Ordination analyses. Within the coordinates of the ordination plot, the quadrats from the CA and SAs clustered separately. Among environmental variables, elevation and slope had the greatest correlation with vegetation parameters. These nonbiological variables contributed to explaining the distribution of quadrats in the ordination plot. Elevation and slope influence temperature and soil conditions, such as water and nutrient contents and have marked impact on vegetation growth [34]. The covers of dominant species in the tree, herb, and sub-tree layers, and species numbers also contributed substantially to explaining the distribution of quadrats in the ordination. The vertical structure of tree species in an old-growth temperate forest can play an important role in population regeneration and community dynamics [35]. Hence, the dominance of tree species in the vertical community structure of the forests in the CA and SAs may have influenced species distributions in ordination space. The dominance of some plant species can influence the establishment and distribution of other plant species. The variation in the distributions of quadrats in the ordination space was reliably related to the distributions of plant community types. Thus, the distribution of quadrats in ordination space can help explain differences in plant community types.

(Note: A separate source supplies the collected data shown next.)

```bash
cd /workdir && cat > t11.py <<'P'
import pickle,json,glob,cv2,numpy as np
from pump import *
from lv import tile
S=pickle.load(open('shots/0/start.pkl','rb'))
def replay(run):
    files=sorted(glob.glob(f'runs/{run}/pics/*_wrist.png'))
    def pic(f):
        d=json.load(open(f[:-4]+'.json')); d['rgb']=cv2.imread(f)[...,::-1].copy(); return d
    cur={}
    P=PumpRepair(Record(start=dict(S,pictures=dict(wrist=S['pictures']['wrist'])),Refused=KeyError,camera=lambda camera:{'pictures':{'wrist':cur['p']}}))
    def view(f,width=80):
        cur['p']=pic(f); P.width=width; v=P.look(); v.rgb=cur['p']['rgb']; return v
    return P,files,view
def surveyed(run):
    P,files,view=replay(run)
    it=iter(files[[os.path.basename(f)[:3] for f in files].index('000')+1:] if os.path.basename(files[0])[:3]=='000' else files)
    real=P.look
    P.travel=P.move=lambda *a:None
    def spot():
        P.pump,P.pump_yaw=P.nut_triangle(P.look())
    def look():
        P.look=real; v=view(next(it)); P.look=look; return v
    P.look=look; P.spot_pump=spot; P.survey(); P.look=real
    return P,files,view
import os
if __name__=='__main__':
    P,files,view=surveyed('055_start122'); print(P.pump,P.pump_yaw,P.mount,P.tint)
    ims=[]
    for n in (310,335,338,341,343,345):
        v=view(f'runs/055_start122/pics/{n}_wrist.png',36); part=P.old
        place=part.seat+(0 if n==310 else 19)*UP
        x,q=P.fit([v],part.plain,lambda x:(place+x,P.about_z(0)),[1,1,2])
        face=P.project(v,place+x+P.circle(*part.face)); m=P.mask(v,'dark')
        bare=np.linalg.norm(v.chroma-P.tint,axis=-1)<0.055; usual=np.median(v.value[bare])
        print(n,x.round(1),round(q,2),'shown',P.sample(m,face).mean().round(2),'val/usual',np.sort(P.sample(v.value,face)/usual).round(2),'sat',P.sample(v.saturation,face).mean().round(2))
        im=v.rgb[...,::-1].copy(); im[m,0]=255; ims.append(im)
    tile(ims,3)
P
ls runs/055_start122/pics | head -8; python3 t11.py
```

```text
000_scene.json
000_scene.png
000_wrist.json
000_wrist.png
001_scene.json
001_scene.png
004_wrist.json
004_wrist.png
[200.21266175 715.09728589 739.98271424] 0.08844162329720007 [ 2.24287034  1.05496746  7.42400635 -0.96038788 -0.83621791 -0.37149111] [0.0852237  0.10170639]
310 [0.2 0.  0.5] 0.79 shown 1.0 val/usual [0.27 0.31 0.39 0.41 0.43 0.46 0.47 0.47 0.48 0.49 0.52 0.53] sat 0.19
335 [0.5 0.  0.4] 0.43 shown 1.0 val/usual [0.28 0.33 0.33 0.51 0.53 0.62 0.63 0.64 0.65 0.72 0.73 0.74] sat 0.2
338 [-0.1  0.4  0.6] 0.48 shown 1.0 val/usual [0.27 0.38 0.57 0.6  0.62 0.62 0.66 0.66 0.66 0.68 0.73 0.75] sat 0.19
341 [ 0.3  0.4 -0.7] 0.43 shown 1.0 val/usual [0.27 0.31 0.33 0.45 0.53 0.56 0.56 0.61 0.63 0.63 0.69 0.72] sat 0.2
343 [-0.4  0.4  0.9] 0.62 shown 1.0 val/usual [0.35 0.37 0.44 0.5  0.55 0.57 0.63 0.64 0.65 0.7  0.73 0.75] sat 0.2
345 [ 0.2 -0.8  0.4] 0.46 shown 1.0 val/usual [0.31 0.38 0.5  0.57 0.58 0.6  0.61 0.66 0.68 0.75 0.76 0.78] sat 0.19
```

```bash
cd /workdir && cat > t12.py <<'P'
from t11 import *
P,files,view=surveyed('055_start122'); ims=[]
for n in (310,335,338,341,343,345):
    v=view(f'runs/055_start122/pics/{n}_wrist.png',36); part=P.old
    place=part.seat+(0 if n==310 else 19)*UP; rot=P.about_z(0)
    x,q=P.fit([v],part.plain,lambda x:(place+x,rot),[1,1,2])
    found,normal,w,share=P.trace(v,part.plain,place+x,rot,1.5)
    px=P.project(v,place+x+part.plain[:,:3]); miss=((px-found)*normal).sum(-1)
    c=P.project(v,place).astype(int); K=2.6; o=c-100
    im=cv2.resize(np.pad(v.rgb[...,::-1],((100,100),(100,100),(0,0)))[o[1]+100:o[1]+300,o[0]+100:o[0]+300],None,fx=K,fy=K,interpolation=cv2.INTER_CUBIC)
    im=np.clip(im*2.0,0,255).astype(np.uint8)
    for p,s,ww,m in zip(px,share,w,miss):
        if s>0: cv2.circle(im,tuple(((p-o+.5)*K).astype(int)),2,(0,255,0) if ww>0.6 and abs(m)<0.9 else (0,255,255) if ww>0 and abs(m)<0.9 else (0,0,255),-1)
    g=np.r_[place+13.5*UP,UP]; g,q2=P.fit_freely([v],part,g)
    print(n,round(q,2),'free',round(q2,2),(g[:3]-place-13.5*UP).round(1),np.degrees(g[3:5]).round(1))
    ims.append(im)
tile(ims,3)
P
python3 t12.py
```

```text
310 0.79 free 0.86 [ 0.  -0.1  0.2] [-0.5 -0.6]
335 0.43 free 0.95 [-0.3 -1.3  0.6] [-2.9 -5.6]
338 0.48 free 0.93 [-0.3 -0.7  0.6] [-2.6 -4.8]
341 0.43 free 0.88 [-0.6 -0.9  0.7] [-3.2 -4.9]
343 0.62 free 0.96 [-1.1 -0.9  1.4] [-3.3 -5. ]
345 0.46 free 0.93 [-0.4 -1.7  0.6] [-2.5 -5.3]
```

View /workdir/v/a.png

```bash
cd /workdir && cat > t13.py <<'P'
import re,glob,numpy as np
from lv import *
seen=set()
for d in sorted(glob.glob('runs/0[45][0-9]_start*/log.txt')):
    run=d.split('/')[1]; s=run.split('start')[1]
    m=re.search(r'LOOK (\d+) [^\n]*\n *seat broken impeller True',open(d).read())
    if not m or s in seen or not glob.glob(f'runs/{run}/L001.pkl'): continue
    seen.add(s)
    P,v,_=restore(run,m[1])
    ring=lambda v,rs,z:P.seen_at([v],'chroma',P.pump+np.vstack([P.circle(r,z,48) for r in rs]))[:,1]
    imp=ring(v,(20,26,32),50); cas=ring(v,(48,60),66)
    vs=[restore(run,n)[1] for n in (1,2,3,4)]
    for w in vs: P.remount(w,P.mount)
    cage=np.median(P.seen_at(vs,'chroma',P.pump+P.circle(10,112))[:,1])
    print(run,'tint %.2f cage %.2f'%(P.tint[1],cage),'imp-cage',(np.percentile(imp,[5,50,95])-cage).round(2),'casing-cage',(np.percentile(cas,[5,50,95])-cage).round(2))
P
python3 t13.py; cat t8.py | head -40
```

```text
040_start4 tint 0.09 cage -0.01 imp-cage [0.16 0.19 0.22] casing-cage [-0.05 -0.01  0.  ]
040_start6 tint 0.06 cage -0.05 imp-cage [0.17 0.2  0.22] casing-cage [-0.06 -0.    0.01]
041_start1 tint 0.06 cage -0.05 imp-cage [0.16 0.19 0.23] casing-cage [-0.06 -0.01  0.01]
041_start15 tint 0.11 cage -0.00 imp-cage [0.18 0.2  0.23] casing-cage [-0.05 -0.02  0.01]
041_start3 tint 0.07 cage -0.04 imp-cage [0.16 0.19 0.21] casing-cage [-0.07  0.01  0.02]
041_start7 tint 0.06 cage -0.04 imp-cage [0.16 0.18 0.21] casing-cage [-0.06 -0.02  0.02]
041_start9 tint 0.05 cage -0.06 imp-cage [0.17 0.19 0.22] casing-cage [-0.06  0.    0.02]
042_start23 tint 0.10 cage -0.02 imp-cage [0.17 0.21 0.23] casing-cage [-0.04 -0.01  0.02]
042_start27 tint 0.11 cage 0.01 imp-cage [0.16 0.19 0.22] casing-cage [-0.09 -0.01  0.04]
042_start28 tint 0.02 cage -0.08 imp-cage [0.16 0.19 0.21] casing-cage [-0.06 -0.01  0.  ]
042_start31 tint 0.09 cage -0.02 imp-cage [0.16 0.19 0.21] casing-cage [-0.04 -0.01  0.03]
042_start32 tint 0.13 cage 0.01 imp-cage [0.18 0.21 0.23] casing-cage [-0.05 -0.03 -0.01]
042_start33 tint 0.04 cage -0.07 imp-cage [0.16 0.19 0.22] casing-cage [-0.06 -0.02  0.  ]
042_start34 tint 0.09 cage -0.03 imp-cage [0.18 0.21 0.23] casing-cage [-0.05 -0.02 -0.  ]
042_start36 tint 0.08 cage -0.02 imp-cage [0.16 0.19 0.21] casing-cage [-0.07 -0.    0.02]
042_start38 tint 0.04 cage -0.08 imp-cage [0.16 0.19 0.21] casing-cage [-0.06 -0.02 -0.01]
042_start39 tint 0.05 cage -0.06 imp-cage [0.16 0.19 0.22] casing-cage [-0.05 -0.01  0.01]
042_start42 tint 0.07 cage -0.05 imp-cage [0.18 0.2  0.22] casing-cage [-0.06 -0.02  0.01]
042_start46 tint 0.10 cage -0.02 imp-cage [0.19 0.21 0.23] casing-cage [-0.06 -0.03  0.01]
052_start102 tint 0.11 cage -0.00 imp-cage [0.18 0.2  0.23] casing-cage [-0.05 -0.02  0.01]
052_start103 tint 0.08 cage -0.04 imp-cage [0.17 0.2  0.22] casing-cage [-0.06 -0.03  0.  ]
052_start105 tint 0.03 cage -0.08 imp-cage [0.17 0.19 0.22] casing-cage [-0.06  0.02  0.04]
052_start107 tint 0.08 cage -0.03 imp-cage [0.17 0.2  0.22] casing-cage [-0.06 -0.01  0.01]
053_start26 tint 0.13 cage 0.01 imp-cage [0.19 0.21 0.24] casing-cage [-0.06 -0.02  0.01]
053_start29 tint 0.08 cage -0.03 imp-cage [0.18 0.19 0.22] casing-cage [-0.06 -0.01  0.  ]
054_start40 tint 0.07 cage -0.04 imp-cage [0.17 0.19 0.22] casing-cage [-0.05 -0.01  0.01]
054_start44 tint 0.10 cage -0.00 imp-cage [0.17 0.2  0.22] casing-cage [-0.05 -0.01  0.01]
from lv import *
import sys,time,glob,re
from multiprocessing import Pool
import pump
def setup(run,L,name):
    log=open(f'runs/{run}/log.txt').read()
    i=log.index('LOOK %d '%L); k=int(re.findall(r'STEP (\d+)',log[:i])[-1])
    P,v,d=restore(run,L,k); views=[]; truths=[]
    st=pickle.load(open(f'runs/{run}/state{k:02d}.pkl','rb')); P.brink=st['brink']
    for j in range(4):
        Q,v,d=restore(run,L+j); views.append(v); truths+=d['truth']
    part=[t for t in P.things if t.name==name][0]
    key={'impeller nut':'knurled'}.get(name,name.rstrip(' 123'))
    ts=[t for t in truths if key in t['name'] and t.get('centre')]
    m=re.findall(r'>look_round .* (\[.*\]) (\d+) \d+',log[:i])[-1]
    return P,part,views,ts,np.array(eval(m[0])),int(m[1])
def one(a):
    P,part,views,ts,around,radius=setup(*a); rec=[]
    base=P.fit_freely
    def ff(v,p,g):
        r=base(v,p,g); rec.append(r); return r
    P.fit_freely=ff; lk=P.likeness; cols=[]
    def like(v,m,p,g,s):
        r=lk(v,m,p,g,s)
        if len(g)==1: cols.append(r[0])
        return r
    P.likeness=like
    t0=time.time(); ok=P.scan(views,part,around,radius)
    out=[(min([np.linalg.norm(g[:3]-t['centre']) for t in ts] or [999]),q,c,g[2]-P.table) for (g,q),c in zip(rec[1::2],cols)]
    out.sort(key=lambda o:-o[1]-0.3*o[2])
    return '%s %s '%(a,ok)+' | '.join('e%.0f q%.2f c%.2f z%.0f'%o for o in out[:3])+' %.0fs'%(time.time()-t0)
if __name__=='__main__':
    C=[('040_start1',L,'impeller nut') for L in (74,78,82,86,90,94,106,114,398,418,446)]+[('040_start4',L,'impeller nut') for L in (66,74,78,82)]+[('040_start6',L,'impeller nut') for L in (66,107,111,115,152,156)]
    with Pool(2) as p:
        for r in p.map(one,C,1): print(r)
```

Effects of management protocols in the surrounding area on the vegetation in the conservation zone. The properties of SAs are related to the vegetation structure and function in CAs. Organisms, materials, and nutrients can be exchanged across park boundaries in spite of fragmentation by roads and other artificial barriers. According to meta-community concepts, some of the source communities in the SAs and CA may contribute biological and physical elements to sink communities. We found that plant communities in the national park had stable configurations with low values for plant community indices and diversity indices, which is indicative of late stages in forest succession. The high plant species diversity in the national park may act as a source contributing taxa to the SAs and to the core of the park itself.

CONCLUSIONS

Most of the plant community and diversity indices were significantly higher in the SAs than in the CA. This is likely related to elevated levels of disturbance and species introductions in the SAs. The covers of dominant species in all of the tree and herb layers were markedly higher in the CA than in the SAs, demonstrating the dominance of a few species in the vertical structure of the CA.

DCCA ordination showed that the distribution of quadrats in Cartesian space was strongly influenced by elevation, cover of dominant species in the tree (T1) layer, cover of dominant species in the herb (H) layers, cover of dominant species in the sub-tree (T2) layers, the number of species and the slope (in decreasing rank order of statistical significance) on the first DCCA axis. This highlights the importance of CAs, such as national parks, for the development of stable plant communities that function as a source of species that can contribute to sink communities.